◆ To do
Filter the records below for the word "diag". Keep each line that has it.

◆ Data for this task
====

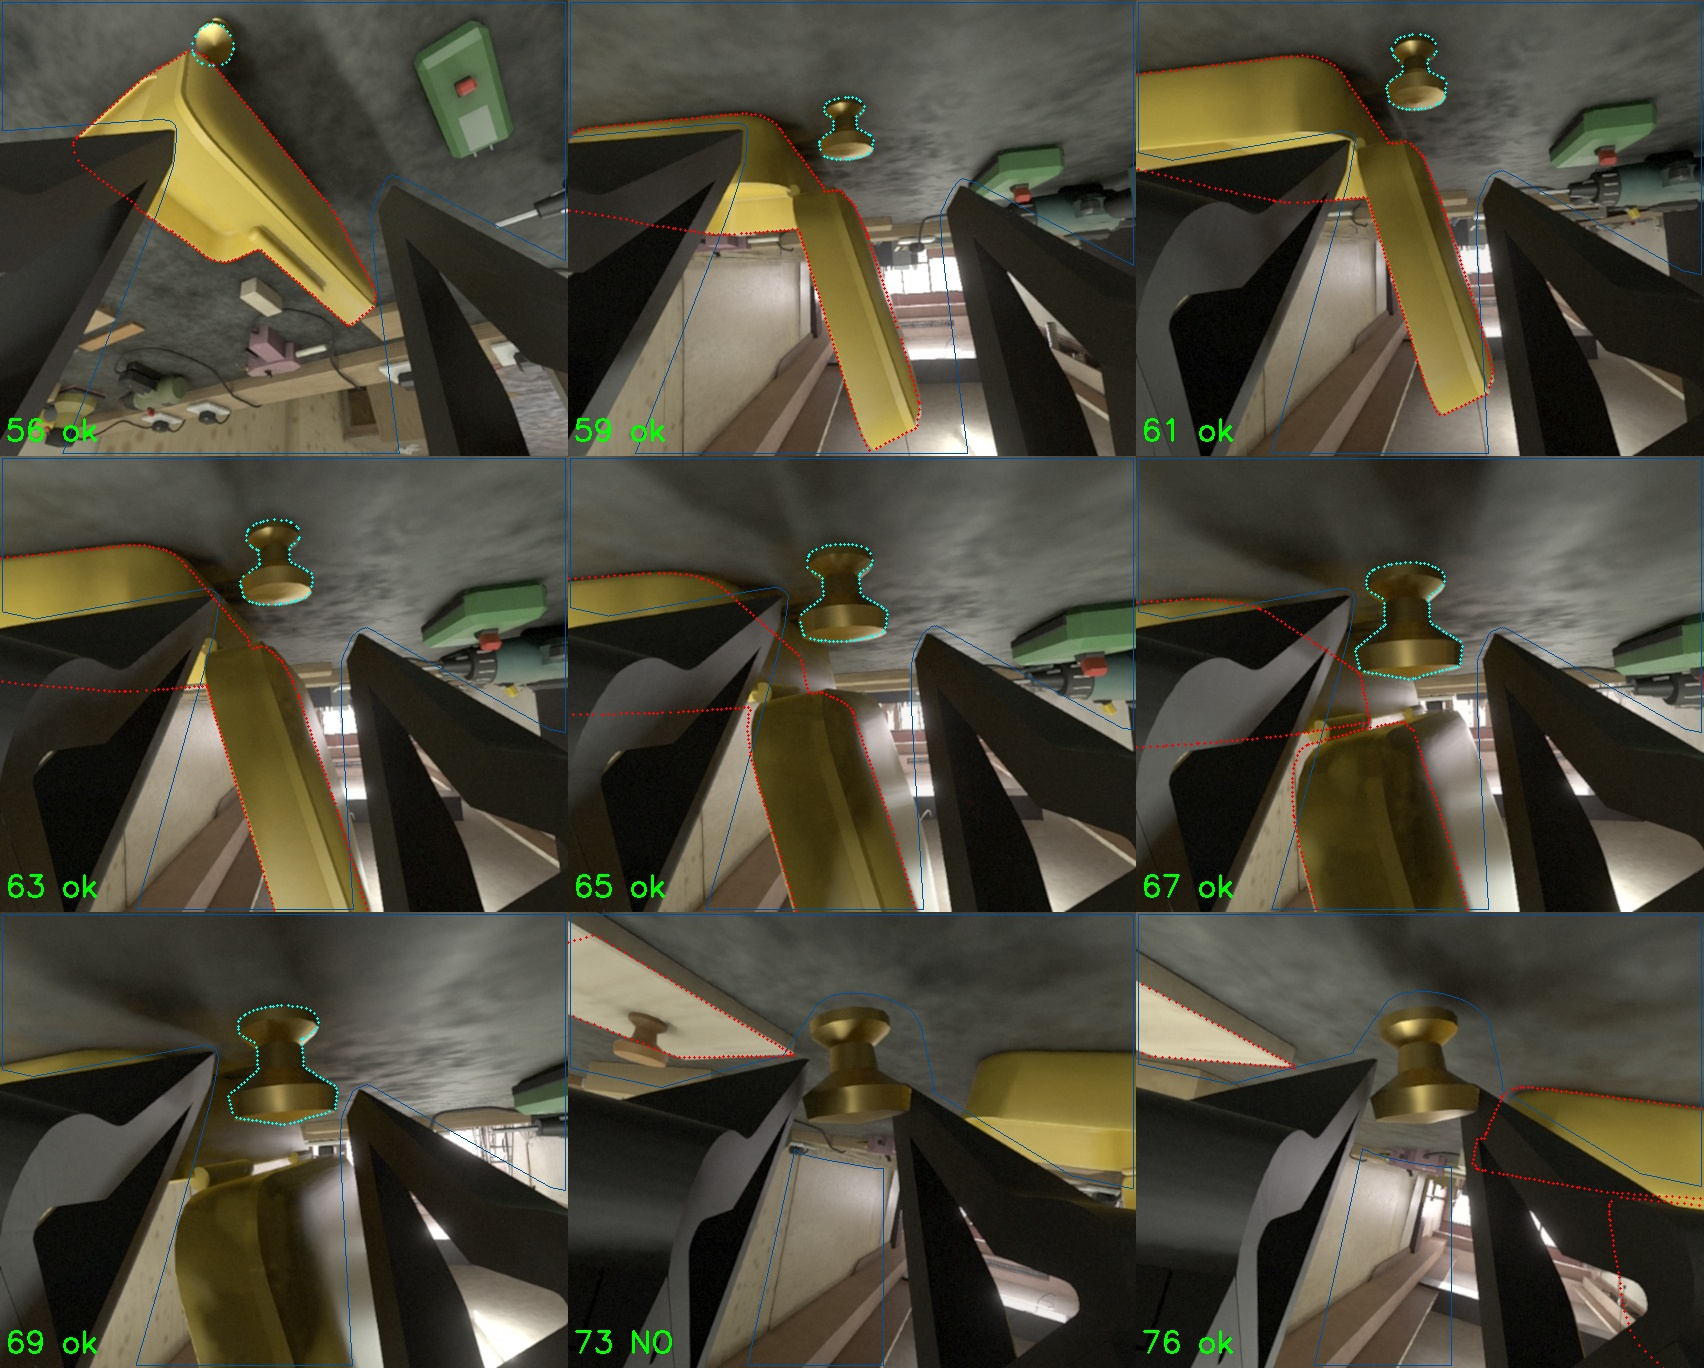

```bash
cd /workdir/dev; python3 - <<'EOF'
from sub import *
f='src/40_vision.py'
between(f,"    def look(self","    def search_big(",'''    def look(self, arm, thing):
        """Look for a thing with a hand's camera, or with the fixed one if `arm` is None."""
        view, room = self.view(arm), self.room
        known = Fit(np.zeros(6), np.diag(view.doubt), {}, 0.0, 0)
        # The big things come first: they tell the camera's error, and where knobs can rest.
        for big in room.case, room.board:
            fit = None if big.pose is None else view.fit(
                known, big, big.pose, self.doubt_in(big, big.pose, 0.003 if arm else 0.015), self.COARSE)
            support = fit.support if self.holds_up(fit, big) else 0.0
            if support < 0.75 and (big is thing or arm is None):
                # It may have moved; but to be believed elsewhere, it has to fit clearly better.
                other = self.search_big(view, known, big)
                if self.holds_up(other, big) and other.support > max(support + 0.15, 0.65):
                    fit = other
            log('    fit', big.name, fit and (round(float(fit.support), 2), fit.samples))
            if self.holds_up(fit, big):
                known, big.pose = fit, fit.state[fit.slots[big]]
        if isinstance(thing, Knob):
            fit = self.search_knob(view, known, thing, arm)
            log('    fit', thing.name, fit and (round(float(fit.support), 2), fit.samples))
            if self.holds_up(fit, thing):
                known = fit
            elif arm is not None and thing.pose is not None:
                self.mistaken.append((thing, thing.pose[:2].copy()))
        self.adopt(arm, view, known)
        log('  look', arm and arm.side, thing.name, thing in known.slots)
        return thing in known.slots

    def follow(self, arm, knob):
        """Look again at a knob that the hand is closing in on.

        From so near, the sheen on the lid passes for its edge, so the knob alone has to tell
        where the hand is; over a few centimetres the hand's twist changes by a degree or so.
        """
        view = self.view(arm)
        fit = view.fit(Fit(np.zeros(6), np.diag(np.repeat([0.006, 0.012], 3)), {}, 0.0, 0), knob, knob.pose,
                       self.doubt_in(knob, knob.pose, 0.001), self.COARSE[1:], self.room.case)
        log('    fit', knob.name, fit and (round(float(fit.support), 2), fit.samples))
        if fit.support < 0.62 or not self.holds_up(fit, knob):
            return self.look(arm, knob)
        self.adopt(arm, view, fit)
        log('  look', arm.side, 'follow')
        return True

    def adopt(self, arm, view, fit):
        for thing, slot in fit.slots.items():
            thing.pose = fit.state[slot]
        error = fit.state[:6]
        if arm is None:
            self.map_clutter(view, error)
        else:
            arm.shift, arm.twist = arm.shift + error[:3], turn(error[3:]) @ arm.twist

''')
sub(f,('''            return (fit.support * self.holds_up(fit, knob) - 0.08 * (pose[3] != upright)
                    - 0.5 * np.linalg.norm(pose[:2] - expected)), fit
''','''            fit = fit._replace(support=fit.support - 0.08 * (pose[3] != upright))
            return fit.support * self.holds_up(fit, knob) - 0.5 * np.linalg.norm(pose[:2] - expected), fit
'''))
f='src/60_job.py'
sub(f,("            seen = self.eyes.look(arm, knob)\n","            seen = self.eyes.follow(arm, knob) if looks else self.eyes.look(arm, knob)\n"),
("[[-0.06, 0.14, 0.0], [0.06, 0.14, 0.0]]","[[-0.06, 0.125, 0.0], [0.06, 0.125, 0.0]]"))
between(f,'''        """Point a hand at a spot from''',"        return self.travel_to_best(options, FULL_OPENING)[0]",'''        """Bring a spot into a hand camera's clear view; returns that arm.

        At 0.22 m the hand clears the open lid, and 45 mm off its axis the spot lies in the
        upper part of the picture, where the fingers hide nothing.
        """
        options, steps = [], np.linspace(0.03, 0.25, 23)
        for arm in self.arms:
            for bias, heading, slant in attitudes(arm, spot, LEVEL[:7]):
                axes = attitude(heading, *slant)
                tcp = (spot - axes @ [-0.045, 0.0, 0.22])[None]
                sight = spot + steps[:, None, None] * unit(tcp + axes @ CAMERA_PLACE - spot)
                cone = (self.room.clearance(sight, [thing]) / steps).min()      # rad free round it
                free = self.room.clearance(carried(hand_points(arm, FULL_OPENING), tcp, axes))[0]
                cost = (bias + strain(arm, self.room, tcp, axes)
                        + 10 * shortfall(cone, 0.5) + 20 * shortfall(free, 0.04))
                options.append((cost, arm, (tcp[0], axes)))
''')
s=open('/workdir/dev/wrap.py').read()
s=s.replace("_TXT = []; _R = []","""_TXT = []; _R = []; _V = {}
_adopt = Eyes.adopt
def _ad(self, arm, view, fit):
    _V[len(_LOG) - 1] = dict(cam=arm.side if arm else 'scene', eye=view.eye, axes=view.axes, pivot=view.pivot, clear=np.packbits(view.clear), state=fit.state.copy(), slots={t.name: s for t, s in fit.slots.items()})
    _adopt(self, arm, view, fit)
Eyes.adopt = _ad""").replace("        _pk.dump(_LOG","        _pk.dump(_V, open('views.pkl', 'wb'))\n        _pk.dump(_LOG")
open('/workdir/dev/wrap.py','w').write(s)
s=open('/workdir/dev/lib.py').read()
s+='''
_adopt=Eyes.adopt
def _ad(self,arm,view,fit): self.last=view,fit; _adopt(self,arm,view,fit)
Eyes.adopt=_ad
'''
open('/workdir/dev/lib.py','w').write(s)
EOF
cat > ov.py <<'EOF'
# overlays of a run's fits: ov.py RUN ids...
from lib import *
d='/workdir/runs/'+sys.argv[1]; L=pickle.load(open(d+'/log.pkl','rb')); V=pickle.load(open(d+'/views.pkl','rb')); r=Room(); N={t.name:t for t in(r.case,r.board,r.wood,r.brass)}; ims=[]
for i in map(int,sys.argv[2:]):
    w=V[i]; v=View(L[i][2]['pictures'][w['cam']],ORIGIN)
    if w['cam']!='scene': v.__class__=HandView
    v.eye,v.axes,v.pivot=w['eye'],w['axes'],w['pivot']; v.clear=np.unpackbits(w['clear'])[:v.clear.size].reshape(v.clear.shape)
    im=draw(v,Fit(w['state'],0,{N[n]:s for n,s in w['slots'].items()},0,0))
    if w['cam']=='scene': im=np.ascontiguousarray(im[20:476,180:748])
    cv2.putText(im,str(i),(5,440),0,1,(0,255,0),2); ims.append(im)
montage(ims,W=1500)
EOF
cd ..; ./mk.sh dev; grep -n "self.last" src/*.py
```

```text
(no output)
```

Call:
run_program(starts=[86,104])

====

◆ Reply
        known = Fit(np.zeros(6), np.diag(view.doubt), {}, 0.0, 0)
        fit = view.fit(Fit(np.zeros(6), np.diag(np.repeat([0.006, 0.012], 3)), {}, 0.0, 0), knob, knob.pose,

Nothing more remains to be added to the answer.